La seguridad que transmitía el pintor nacía de su fuerte personalidad, reforzada desde la infancia por una madre que le inculcó que podría ser lo que se propusiera: “Si te haces soldado, serás un general. Si te haces monje, terminarás siendo papa”.
Pertenezco a una generación que parece hija de María Picasso López, en parte porque nuestros padres albergaron para nosotros grandes expectativas de vida. Dieron por supuesto que progresaríamos laboral y económicamente como ellos lo hicieron respecto a sus progenitores. También fuimos los primeros que, tras un período muy largo en este país, disfrutamos de caprichos materiales y crecimos rodeados de un pensamiento generalizado de que podíamos alcanzar lo que imagináramos.

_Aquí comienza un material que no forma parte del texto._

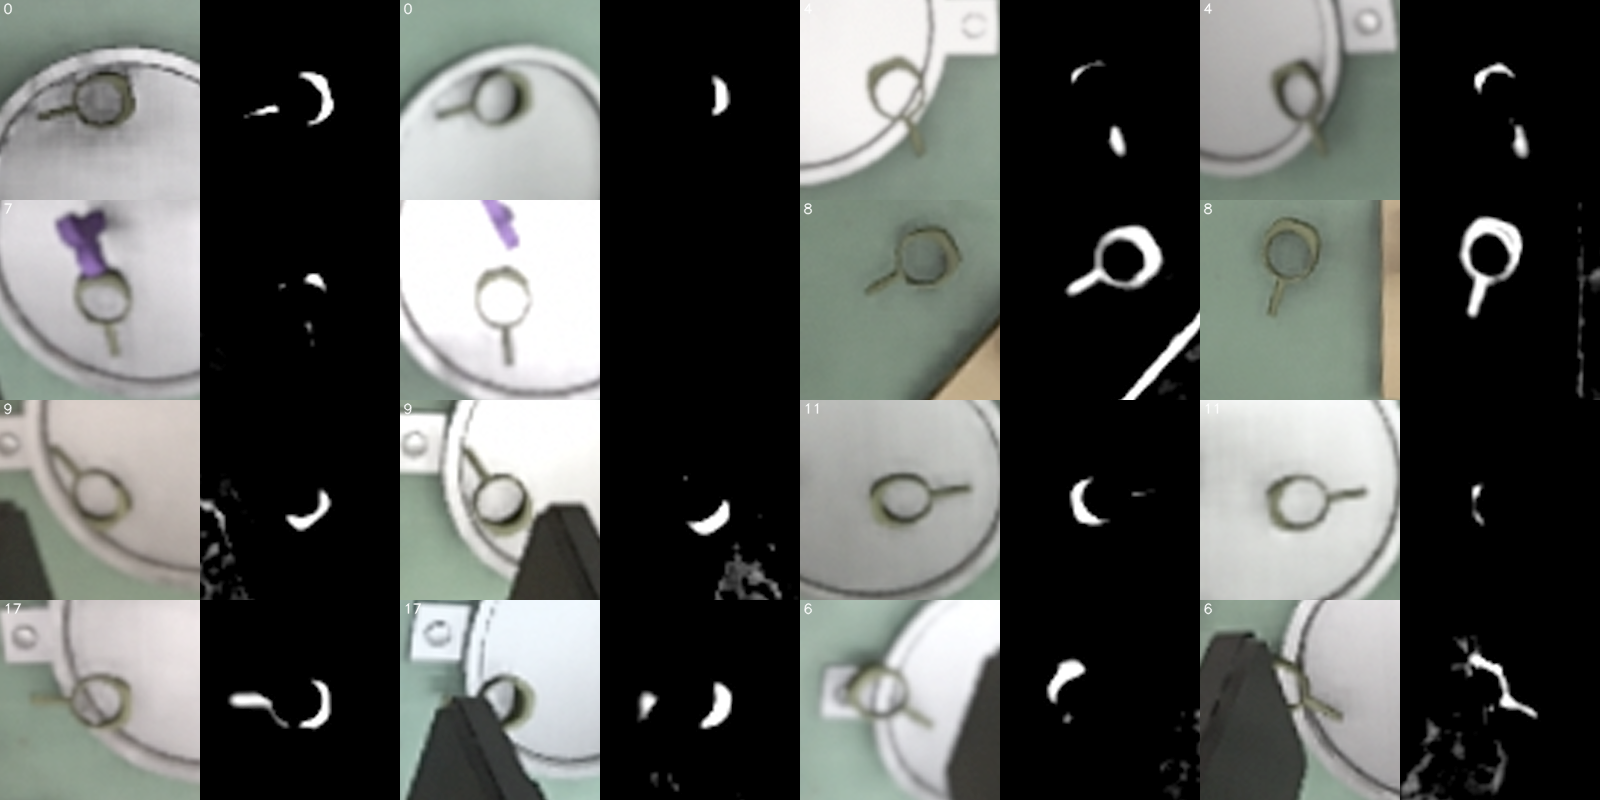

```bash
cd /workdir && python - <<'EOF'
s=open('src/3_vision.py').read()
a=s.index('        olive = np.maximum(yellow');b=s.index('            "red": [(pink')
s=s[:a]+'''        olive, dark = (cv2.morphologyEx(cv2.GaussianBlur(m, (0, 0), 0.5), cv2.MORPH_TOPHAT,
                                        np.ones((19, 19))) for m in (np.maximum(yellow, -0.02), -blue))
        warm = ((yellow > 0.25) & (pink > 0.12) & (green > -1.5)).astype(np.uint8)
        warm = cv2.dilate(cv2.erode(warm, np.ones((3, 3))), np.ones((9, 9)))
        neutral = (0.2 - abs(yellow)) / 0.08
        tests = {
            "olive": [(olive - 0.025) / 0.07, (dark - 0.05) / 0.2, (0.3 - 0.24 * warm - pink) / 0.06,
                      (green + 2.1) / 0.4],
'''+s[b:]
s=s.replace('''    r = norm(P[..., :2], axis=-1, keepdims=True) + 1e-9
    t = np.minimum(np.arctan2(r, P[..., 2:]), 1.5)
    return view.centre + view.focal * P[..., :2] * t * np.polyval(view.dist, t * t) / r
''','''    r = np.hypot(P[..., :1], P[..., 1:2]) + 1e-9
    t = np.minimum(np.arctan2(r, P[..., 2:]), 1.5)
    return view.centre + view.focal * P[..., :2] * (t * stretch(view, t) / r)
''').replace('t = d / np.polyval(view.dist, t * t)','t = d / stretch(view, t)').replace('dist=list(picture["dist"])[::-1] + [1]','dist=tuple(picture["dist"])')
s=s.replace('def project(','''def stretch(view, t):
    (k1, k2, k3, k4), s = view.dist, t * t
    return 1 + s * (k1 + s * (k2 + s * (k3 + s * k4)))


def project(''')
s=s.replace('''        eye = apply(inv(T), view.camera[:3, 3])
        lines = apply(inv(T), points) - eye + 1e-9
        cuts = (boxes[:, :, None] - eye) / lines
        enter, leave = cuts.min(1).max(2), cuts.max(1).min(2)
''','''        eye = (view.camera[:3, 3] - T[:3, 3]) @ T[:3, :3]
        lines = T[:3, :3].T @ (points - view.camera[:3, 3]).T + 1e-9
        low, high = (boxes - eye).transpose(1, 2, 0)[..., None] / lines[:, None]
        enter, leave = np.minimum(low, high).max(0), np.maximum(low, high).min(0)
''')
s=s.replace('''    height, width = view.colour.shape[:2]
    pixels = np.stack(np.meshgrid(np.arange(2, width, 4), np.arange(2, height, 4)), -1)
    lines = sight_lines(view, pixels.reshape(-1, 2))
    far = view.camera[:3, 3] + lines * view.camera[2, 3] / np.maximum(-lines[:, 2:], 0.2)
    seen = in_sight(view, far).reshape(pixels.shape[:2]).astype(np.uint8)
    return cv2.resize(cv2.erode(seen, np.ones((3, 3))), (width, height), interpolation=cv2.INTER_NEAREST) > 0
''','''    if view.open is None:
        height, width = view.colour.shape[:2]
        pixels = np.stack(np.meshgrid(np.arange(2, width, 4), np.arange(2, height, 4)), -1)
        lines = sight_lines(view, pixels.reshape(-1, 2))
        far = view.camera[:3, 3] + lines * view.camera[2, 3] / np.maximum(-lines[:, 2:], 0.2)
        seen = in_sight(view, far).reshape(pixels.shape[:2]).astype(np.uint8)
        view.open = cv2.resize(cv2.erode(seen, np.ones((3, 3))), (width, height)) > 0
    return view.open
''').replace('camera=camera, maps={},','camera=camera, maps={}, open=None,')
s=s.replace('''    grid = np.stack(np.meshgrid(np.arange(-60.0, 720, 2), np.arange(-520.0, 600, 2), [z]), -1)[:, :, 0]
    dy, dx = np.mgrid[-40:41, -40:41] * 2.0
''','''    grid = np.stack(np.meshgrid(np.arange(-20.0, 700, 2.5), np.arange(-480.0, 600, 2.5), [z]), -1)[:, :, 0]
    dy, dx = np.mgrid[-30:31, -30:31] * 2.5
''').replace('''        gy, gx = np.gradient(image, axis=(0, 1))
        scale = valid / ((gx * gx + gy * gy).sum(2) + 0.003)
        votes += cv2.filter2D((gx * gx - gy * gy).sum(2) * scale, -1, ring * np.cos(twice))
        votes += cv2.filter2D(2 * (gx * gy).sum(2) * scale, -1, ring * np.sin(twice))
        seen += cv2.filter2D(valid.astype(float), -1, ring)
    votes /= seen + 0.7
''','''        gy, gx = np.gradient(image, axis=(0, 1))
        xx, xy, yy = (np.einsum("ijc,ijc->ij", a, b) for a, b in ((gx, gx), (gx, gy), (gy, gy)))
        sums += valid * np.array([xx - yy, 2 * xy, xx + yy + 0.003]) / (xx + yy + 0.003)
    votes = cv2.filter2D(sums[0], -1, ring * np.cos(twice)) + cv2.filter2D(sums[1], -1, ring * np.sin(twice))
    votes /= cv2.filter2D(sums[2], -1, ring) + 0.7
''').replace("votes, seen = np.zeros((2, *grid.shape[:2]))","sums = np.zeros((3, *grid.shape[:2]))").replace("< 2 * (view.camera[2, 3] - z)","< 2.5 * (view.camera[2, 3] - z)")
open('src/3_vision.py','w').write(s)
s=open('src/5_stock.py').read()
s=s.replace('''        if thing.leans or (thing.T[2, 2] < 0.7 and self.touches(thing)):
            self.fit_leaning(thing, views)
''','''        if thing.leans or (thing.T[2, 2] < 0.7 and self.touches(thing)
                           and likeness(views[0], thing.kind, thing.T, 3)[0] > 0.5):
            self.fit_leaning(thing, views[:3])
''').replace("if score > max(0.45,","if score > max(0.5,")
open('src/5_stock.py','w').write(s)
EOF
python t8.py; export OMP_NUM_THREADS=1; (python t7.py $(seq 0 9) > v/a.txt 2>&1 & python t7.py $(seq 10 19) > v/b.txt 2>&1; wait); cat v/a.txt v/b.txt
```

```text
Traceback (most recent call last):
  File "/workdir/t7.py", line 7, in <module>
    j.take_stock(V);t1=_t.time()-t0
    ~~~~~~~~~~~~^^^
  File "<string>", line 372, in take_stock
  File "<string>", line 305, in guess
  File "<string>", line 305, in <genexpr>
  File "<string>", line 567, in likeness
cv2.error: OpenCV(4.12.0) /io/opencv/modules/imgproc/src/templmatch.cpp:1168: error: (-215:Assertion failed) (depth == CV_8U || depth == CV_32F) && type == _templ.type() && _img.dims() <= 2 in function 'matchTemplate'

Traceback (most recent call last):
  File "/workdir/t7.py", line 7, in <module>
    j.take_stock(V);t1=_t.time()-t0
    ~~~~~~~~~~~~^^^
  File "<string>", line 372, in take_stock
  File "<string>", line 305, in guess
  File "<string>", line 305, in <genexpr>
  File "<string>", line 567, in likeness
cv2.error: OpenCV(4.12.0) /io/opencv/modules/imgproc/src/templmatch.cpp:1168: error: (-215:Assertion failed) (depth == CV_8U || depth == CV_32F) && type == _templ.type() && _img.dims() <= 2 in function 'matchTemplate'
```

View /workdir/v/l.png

Miente quien nos diga que todo llega. Cuanto antes se asuman las miserias, mejor. Picasso hubo uno y aspirantes con vocación hay demasiados. Veo a mucha gente convencida de que merece cosas por el simple hecho de existir. Se comporta como si el resto de la Humanidad le debiera algo y si no consigue lo que se propone, cae en la frustración. La primera acepción que aparece en el Diccionario de la Lengua Española sobre frustrar es: “Privar a alguien de lo que esperaba”. De esas aspiraciones truncadas derivan muchos males, entre ellos la envidia, lo que dificulta llevar un día a día razonablemente sano.
Quienes padecen estos sufrimientos autoimpuestos pasan por la vida de puntillas, mirando lo que hace el vecino del quinto y la prima de Cuenca, compandeciéndose y encargando camisetas con la frase “El mundo contra mí”.
Picasso fue un genio, entre otras cosas porque también fue un trabajador incansable. Sabía que la inspiración le llegaría solo mientras estuviera trabajando, independientemente de los augurios maternos. Quien dice trabajando, dice sin compararse física, intelectual o materialmente con el primero que pase. Y con esto no me refiero al el creador del cubismo, del que desconozco sus vicios.